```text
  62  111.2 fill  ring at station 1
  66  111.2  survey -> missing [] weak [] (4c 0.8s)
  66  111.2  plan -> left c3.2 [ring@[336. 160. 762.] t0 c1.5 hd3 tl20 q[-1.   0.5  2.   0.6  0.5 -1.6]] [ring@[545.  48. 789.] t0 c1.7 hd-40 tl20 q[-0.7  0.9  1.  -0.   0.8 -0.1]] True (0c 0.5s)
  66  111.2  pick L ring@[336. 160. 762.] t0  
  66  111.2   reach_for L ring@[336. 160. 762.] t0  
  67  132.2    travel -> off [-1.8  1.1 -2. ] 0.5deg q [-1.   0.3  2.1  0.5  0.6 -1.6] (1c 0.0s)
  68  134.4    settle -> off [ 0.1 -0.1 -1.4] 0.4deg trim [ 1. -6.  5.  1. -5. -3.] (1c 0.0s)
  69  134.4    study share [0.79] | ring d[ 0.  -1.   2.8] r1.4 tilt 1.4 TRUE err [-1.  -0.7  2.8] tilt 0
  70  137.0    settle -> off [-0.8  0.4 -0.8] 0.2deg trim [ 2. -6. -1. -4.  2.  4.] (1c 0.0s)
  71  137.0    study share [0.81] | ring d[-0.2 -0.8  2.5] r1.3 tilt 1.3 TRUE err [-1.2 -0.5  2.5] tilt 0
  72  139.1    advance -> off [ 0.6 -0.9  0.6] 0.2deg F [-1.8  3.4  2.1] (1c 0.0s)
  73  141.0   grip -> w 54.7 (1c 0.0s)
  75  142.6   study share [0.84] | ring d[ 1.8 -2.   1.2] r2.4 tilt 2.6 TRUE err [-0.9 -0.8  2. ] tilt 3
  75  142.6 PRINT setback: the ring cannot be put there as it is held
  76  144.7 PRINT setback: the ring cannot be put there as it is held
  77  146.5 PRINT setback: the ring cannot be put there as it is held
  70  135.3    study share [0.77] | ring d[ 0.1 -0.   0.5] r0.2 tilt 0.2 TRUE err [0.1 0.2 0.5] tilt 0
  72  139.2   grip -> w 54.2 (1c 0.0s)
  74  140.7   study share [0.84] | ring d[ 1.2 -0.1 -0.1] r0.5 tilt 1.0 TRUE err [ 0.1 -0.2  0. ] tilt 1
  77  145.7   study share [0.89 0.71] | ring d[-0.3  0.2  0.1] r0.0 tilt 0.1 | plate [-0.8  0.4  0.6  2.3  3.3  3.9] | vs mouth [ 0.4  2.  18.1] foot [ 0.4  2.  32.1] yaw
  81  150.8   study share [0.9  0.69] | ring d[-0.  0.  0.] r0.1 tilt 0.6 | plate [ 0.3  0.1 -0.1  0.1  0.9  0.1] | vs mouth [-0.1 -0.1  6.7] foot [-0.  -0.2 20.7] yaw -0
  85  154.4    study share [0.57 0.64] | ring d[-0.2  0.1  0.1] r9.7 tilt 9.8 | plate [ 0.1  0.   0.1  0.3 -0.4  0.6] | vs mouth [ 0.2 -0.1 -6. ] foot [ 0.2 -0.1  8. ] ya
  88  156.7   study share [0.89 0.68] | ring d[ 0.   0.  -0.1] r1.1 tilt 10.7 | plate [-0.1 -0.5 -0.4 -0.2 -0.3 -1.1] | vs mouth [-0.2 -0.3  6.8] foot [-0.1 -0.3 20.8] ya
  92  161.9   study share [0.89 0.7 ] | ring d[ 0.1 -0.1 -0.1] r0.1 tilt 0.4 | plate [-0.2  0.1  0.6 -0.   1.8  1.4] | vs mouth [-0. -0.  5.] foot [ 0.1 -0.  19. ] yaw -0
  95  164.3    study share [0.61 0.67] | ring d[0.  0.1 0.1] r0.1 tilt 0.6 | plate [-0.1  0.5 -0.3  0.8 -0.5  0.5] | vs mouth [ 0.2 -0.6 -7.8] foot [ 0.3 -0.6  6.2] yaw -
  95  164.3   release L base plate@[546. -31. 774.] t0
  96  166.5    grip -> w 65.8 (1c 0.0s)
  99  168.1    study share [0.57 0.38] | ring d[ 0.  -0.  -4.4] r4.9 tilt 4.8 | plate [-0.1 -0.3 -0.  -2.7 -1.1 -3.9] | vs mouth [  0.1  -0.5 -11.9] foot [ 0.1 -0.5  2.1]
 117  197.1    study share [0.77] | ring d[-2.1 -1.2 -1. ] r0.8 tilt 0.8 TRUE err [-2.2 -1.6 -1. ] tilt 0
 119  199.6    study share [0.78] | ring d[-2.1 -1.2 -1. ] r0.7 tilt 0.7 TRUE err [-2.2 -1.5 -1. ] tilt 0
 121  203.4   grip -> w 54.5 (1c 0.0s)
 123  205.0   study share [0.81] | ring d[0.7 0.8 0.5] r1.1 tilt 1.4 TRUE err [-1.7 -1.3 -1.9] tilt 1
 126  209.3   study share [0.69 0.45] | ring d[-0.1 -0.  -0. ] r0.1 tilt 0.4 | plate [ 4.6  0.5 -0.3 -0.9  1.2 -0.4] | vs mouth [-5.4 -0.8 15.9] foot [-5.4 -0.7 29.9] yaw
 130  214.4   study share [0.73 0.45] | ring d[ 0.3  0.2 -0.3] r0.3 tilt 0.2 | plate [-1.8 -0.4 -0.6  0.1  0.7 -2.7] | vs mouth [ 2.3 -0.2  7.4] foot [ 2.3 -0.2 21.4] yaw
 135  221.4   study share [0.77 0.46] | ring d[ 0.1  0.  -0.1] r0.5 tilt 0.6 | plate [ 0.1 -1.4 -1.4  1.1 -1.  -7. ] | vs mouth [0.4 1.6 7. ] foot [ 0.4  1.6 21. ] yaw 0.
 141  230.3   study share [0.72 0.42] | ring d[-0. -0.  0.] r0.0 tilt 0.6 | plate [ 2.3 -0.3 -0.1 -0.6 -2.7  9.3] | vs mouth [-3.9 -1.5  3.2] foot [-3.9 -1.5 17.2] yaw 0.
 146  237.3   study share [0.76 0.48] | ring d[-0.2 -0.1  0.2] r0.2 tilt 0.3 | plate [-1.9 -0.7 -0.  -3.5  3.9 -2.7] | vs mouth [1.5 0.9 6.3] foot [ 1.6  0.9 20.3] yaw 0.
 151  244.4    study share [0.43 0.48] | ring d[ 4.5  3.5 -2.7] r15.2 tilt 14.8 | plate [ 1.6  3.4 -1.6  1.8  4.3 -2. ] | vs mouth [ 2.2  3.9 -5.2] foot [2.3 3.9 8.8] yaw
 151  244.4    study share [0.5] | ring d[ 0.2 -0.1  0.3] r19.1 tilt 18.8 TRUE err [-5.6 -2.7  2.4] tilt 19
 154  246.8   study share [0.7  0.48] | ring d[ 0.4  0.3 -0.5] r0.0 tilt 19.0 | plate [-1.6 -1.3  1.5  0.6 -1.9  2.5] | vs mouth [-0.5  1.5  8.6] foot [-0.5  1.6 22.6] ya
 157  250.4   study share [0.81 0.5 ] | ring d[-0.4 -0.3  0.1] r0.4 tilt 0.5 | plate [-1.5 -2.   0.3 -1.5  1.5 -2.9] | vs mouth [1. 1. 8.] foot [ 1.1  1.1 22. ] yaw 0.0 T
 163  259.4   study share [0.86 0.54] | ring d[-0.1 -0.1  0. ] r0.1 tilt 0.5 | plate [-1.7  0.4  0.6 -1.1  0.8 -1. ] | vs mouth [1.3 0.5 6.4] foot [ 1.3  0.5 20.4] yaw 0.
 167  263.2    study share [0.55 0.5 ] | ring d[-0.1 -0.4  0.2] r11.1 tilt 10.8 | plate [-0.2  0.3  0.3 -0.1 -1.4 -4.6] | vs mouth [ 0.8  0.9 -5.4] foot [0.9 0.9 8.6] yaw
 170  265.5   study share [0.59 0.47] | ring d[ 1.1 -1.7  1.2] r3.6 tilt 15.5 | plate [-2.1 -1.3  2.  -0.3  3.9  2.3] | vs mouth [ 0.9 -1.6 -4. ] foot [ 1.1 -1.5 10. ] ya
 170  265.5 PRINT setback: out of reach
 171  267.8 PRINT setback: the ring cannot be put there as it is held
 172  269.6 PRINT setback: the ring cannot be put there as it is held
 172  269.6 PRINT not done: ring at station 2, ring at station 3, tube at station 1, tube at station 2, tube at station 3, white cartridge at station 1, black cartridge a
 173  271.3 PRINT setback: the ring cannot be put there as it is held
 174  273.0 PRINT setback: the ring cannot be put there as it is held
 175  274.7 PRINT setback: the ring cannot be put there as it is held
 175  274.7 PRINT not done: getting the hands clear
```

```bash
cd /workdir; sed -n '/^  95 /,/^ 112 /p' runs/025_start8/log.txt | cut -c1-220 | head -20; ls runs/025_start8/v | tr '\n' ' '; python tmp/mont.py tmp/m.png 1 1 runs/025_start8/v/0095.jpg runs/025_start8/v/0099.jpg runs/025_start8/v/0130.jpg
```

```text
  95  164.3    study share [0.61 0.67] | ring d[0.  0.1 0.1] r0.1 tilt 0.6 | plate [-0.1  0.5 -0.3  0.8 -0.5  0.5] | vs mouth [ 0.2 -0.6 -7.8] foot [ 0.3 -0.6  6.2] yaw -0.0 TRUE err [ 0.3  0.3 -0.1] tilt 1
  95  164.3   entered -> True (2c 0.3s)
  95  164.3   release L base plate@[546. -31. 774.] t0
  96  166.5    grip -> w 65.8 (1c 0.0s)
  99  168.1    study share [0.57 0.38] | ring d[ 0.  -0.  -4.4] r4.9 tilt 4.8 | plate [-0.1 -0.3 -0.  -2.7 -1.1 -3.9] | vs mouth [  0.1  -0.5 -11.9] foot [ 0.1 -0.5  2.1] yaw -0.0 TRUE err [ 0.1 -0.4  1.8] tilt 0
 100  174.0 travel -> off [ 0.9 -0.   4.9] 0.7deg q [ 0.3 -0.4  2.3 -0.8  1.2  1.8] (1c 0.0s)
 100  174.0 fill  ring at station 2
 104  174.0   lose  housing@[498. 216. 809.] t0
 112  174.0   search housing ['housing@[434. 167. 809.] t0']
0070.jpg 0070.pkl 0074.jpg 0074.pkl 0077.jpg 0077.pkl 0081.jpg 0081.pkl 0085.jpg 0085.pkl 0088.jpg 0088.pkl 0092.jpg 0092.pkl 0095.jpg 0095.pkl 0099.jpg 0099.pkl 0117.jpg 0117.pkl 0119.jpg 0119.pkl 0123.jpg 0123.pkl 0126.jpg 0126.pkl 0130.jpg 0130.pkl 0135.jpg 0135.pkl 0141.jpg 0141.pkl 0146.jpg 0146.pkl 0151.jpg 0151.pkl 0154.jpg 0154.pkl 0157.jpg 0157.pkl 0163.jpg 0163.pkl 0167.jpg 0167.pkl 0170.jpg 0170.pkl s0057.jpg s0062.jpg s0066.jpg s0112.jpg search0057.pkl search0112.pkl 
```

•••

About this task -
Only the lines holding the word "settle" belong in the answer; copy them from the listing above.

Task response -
  68  134.4    settle -> off [ 0.1 -0.1 -1.4] 0.4deg trim [ 1. -6.  5.  1. -5. -3.] (1c 0.0s)
  70  137.0    settle -> off [-0.8  0.4 -0.8] 0.2deg trim [ 2. -6. -1. -4.  2.  4.] (1c 0.0s)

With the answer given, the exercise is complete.